Die Berliner Quirin Bank AG hat im Geschäftsjahr 2006 ein Konzernergebnis von minus zwei Millionen Euro verbucht ? allerdings stieg der Provisionsüberschuss von 4,7 Millionen Euro im Vorjahr auf acht Millionen Euro.

Das negative Ergebnis werde vor allem durch erhöhte Verwaltungskosten verursacht, teilt die Bank mit. Diese beliefen sich in 2006 auf 14 Millionen Euro. Mit vier Millionen Euro steuert der Geschäftsbereich Business Process Outsourcing (Mandantengeschäft für Finanzdienstleister) den Löwenanteil zum gestiegenen Provisionsüberschuss bei. Die Sparte Private Banking (Anlagegeschäft für Privatkunden) erzielte 1,5 Millionen Euro, der Bereich Corporate Finance (Investmentbanking für den Mittelstand) brachte zwei Millionen, die Tochtergesellschaftern rund 0,5 Millionen Euro.

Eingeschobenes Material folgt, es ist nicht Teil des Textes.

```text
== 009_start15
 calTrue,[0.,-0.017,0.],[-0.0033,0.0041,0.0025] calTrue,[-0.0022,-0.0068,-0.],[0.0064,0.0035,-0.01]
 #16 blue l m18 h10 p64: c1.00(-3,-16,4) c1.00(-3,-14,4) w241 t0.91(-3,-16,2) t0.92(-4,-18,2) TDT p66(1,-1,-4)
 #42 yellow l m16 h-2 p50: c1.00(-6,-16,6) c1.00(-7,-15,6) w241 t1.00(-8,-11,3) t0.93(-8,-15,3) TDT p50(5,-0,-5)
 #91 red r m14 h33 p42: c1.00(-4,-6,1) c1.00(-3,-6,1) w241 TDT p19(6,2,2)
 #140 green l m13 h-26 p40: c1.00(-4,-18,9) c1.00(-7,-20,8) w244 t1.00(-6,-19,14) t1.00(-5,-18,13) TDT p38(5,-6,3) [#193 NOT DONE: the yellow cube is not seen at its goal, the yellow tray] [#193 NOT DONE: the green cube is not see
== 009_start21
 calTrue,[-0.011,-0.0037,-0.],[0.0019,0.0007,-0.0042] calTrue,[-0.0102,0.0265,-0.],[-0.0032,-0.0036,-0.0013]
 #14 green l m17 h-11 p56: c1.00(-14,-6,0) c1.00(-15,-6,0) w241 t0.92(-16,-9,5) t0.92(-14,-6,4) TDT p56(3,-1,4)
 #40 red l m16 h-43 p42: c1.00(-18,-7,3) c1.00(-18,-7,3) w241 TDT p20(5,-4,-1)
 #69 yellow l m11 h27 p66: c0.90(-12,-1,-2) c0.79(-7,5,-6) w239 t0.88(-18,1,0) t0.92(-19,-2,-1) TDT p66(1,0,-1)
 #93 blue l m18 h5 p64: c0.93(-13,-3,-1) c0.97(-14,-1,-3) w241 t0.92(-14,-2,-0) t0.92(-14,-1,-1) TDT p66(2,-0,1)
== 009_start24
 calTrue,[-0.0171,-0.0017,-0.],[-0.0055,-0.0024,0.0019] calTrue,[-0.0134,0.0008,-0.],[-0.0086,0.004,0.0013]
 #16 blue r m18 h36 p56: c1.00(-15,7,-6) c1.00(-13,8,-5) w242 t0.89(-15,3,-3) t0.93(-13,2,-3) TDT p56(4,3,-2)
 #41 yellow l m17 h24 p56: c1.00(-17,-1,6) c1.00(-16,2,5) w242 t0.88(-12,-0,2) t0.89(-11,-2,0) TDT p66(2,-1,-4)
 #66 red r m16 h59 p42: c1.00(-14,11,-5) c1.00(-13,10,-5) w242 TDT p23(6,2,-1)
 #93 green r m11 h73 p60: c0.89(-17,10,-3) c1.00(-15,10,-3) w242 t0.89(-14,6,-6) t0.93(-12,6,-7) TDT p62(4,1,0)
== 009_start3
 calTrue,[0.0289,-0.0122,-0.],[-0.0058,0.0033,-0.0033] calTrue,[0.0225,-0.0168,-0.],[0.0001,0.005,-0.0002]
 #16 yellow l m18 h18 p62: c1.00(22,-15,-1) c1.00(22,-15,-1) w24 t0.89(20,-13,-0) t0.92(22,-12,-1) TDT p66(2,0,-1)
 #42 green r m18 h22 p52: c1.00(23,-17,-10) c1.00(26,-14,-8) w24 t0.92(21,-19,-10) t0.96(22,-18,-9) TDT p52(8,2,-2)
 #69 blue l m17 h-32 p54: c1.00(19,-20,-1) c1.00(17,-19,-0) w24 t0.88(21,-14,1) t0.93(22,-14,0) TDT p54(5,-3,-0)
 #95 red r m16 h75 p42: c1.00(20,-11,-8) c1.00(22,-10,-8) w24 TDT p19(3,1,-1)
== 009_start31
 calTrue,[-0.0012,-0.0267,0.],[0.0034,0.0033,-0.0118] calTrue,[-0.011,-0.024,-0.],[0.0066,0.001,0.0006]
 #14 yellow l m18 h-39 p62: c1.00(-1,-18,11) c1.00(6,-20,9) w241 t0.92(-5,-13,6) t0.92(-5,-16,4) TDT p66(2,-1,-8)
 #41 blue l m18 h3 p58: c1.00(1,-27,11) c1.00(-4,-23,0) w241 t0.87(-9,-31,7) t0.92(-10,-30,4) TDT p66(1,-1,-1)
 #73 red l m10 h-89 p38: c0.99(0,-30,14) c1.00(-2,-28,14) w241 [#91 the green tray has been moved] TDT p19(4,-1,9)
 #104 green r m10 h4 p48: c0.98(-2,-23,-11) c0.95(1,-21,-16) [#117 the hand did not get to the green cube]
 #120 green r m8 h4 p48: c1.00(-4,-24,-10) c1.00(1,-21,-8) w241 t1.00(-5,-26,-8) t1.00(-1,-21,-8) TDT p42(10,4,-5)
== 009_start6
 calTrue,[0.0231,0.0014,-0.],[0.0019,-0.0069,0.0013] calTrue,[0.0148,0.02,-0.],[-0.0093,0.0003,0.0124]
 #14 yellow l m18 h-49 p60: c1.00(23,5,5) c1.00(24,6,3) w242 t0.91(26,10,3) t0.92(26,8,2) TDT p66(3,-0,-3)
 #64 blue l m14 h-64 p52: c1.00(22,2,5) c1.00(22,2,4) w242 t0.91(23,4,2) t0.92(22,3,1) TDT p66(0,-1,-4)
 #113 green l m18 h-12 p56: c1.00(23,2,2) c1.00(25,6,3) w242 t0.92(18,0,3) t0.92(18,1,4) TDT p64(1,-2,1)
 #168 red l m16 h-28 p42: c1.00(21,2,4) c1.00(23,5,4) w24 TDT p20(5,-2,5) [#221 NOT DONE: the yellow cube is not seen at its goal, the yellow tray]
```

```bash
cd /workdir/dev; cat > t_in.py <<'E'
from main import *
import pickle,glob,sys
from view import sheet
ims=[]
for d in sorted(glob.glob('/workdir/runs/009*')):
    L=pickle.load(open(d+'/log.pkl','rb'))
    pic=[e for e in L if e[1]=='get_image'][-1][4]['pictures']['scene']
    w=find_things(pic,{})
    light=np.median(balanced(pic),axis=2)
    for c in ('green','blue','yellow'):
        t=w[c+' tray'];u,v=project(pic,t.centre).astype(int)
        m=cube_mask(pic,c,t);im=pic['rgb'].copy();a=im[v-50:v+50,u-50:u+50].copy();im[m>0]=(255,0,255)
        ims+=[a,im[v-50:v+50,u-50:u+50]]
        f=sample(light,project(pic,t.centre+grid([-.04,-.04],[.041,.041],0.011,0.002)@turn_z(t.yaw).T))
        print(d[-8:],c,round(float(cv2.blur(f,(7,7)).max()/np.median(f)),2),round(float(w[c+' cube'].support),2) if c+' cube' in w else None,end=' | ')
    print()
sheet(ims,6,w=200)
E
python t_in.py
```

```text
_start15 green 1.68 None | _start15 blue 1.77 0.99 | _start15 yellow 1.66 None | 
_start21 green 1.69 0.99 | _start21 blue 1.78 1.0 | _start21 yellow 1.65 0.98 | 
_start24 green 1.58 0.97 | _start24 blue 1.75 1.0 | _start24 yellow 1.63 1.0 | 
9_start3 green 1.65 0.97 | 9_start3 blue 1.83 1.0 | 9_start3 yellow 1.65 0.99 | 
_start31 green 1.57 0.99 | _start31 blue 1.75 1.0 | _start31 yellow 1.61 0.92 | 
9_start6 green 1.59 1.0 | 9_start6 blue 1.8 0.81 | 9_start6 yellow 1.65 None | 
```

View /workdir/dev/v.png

Die Quirin Bank erwartet besonders bei der Private-Banking-Sparte einen Zuwachs im laufenden Jahr. Seit dem Start des Privatkundengeschäfts im Dezember 2006 habe sich die Kundenzahl auf 1300 fast verdoppelt. Im gleichen Zeitraum seien die verwalteten Vermögenswerte laut Quirin um 120 Millionen Euro auf rund 690 Millionen Euro gesteigert worden.